Concerning the Design Catalog …

Efficiency in programming languages is achieved by avoiding bad practices like excessive looping, too many I/O or network operations and data movement. Modern processors have moved the bar of unacceptable performance concerning CPU-consuming inefficiencies but of course you can still loop yourself into a hole. Please don’t take that as a challenge.

With languages that have the power to execute very extensive (and therefore expensive) operations to achieve their ends, the same bottlenecks exist. I/O (even with SSD) and network access can still predominate cost and time, and those two resources are related but not the same. Query and other high-level languages like Pig Latin, Hive, SQL, and MongoDB® query language all work well by optimizing (minimizing and cutting the cost of) underlying data and network access required to satisfy the requests they process.
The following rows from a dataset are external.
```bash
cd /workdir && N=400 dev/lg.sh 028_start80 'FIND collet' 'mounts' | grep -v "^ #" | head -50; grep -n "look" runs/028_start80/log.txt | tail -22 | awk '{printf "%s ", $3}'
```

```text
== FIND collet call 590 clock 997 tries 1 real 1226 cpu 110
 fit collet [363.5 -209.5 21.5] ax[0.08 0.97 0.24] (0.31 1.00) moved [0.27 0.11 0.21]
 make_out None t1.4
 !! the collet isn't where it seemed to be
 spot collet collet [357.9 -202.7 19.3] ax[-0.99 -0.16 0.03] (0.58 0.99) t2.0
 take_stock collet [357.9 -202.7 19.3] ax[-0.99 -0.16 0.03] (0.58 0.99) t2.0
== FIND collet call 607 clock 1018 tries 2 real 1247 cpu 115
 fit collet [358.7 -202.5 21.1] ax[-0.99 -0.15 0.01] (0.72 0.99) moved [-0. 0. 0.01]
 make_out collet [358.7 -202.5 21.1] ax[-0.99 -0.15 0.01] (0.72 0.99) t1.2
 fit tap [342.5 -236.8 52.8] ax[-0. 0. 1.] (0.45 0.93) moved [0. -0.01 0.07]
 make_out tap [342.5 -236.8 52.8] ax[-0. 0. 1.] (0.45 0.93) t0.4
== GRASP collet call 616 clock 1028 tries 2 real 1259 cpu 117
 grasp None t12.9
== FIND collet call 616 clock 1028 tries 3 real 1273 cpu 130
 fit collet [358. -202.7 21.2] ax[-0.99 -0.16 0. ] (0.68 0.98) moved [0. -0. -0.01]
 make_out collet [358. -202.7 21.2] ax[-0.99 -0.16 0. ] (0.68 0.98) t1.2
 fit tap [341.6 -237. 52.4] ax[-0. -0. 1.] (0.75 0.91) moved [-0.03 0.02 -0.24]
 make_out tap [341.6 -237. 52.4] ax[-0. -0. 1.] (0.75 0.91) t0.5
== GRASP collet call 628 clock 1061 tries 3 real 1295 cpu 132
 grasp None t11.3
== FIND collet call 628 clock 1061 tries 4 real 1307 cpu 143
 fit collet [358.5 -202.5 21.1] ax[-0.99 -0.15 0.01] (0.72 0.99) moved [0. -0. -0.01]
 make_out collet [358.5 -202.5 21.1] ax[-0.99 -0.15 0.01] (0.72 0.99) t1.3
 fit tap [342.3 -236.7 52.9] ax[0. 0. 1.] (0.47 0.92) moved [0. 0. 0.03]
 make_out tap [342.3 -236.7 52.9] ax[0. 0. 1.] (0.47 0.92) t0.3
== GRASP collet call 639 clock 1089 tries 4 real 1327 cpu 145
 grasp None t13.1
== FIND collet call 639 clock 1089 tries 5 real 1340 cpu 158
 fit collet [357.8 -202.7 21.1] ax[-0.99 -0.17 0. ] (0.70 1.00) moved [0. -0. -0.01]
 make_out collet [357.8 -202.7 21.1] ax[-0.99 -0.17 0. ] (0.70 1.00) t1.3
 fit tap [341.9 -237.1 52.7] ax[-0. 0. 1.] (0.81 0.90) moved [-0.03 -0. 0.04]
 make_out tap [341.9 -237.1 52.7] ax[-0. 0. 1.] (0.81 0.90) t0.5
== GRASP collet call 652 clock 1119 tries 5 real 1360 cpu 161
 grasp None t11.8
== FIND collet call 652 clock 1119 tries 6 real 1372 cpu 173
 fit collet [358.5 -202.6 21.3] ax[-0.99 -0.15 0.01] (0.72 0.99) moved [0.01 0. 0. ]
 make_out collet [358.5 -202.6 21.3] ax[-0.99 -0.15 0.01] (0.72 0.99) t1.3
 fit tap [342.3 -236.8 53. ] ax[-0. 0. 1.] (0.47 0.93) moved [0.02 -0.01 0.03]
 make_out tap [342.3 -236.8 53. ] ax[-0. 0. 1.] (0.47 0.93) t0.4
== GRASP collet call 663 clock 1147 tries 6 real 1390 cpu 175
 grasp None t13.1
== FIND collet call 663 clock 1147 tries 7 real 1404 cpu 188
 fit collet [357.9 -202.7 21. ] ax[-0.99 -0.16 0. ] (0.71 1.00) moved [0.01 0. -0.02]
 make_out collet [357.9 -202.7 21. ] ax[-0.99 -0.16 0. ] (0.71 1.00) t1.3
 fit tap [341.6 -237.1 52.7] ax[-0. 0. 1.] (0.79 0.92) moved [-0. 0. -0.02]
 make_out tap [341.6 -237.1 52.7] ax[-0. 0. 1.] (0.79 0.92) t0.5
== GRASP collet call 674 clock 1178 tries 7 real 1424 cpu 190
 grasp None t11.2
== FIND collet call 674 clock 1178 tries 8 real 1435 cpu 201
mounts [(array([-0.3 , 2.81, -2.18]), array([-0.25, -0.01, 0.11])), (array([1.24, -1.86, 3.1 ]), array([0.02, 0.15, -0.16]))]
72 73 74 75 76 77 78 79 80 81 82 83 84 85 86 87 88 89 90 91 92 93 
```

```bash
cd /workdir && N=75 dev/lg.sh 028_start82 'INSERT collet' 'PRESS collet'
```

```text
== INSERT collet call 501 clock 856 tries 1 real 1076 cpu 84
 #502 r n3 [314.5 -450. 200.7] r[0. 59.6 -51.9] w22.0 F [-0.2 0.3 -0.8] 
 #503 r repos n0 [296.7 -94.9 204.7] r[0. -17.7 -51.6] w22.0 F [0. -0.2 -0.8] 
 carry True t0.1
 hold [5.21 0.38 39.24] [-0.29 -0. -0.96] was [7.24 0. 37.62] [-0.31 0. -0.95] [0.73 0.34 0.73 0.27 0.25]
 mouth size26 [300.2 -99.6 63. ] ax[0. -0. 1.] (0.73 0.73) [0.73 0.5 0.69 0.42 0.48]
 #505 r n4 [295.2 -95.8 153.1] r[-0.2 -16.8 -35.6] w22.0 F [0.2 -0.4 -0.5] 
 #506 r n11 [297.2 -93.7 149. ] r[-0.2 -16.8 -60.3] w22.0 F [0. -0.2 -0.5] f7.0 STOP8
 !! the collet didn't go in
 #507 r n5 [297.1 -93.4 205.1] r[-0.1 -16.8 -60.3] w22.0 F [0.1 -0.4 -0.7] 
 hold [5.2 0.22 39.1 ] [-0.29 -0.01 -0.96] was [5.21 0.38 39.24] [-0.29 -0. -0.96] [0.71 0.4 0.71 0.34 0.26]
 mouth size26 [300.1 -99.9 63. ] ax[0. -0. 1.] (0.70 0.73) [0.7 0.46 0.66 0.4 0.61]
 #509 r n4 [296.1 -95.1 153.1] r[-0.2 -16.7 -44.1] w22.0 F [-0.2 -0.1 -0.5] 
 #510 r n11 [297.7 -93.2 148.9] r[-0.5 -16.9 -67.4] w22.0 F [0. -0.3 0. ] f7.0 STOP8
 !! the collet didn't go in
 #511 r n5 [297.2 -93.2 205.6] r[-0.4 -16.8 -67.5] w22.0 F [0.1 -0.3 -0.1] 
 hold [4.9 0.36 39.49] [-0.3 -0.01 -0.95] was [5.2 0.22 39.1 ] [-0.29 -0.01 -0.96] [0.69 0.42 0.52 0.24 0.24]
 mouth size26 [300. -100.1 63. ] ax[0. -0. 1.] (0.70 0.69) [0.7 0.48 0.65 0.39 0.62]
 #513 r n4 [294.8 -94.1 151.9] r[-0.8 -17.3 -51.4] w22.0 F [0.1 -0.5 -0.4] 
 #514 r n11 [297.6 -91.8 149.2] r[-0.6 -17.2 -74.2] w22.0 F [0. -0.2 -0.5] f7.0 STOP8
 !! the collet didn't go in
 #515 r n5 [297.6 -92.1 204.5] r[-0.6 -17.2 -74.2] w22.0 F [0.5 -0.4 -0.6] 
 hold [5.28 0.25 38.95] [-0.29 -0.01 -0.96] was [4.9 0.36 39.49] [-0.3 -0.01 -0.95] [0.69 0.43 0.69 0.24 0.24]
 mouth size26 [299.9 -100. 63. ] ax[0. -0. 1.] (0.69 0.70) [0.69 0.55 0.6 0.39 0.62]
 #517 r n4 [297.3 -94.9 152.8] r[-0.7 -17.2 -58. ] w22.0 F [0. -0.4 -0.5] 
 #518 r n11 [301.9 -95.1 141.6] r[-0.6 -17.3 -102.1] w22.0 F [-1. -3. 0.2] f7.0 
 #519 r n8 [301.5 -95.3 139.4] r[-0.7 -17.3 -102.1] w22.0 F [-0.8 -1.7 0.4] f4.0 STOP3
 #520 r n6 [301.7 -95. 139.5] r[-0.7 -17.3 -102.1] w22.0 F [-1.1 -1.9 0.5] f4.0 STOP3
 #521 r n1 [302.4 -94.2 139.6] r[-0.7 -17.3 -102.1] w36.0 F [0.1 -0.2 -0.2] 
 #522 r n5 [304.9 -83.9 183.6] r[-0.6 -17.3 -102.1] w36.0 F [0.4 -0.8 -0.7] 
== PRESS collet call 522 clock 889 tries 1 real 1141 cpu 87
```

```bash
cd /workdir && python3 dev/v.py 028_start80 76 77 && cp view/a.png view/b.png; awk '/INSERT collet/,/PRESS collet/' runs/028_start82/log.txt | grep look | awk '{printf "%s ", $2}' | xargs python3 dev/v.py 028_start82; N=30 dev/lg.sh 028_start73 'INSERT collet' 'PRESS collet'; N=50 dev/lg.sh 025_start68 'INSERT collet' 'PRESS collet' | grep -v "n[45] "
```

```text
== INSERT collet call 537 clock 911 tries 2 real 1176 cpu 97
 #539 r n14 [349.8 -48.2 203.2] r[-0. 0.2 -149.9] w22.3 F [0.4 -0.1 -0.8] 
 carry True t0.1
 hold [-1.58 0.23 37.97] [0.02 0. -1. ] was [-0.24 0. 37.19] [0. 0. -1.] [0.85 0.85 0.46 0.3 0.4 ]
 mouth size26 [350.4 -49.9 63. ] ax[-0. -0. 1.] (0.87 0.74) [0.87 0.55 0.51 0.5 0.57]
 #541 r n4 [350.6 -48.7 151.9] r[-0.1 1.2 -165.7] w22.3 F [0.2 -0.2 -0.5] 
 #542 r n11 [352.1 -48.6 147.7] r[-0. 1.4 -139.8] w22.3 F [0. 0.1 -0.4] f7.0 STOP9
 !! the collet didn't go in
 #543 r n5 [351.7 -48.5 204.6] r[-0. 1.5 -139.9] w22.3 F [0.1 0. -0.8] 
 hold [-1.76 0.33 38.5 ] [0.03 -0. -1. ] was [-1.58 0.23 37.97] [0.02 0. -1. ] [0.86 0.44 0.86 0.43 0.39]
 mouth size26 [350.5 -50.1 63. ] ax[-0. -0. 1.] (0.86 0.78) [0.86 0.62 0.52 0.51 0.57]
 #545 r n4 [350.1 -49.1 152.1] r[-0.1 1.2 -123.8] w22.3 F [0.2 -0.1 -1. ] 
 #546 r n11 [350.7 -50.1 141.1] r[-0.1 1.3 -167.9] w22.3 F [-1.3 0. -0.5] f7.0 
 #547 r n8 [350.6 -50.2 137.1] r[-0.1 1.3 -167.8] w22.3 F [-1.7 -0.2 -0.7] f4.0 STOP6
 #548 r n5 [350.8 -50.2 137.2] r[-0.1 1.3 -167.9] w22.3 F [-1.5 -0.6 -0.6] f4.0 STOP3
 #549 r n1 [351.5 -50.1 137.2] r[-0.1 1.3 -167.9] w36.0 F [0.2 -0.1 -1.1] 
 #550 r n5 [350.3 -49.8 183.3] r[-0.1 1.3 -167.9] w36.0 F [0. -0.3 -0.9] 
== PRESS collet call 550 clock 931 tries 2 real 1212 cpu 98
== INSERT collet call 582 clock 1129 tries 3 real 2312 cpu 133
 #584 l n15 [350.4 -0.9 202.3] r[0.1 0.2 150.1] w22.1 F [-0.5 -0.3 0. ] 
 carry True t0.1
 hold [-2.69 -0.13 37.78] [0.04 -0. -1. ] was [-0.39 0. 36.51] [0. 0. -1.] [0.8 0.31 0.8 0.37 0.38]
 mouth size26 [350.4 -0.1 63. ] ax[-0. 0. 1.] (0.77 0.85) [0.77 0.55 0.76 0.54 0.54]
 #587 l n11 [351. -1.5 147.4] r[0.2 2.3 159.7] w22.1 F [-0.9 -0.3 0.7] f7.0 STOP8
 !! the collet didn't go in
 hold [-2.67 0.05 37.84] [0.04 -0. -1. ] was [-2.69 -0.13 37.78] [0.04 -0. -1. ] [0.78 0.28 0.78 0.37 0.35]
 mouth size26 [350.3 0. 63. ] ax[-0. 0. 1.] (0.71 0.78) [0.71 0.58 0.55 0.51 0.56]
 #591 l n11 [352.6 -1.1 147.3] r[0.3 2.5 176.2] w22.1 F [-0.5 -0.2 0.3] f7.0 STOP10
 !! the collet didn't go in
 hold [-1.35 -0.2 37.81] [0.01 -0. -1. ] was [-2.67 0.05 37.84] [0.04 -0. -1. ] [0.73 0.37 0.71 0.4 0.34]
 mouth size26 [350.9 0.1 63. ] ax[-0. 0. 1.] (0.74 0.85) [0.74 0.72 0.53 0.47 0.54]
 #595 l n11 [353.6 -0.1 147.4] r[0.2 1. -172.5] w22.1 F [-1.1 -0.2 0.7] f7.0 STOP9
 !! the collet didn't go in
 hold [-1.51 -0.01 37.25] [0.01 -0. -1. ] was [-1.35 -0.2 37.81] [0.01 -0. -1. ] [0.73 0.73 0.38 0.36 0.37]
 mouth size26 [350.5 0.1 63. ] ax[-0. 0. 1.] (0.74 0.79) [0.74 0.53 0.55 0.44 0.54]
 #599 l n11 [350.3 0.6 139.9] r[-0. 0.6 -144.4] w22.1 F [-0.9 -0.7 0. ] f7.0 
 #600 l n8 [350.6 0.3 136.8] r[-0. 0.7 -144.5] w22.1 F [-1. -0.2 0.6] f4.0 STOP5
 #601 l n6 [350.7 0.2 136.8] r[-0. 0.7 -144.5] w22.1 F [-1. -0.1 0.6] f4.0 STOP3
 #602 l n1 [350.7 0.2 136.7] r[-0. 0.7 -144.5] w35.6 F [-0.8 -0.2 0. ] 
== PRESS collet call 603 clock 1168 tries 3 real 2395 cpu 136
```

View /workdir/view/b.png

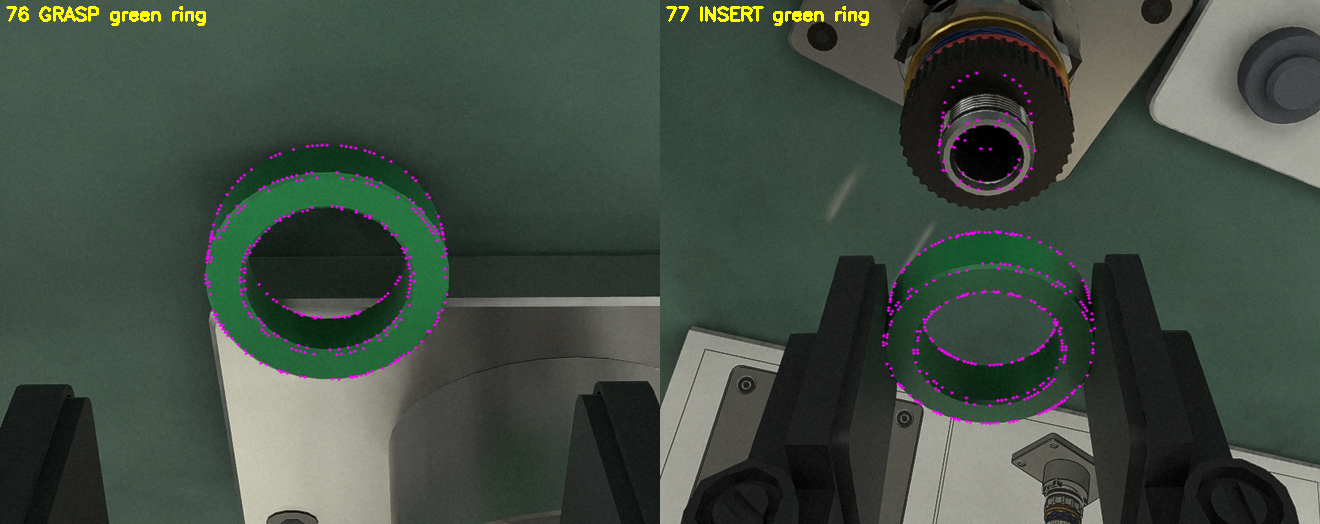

Classic query optimization

Therefore it becomes very important to plan how to do the work. The first order of business is to make sure the request makes sense, that the participating objects exist and are configured to perform what they have been asked to do. To use an example most people are somewhat familiar with, consider the SQL statement:

SELECT order_number, order_origin FROM orders WHERE part_count > 250 AND back_order = 1

the orders table must be checked to see if it exists and the columns order_number, order_origin, part_count and back_order exist.

You may know that relational databases all have system catalogs. These are sets of tables that can be queried like any other. The actual design of those tables varies by database, but most have something like a TABLES table, where every table ever CREATEd has a row or rows. Now, it is cost prohibitive for those engines to perform queries to compile queries, so they use a memory-resident, highly optimized copy of the TABLEs table (and all other catalog tables) to do that work.

Concerning Domino®, the internal knowledge about design elements resides in intricate and related field values on design documents. Since the same problem of runtime access to even validate queries exists, we have to create different, optimized instances of the design data. We call it the “Design Catalog”.

The second order of business in planning a query/request is to find any helpful optimizing strategies to solve the problem at hand. These are combinations of data structures like indexes and fast-path execution means like pre-seeded query terms or classic approaches like nested loop or sort-merge joins.

But something that seems to be simple yet is remarkable complex like how to order the work is the first decision to be made. In general, equality terms are cheaper than range ones. Index-satisfiable terms are cheaper than those requiring direct data access. And for sharded and distributed databases, getting results for single terms on single nodes is the first order of work for map-reduce processing.

In relational engine system catalogs there is virtually always an INDEX table to be consulted for this part of the problem. And to finish the calculations to perform optimization, system catalogs contain COLUMN tables with gathered and sampled  numbers of values (aka cardinality) and other statistical data.

What about Domino’s indexes and DQL optimization?

Across its history, Domino’s indexes have been foundational to its market value. The Notes Indexing Facility (NIF) is a many-splendored thing with its trees of trees and optimized ordinal retrieval capabilities (“get me document 129093 in order by a given key” requires index walking in most engines). Domino’s indexes also house persistently-indexed computed values. Though there may be other engines with something akin to this power there are certainly none more robust. And available today.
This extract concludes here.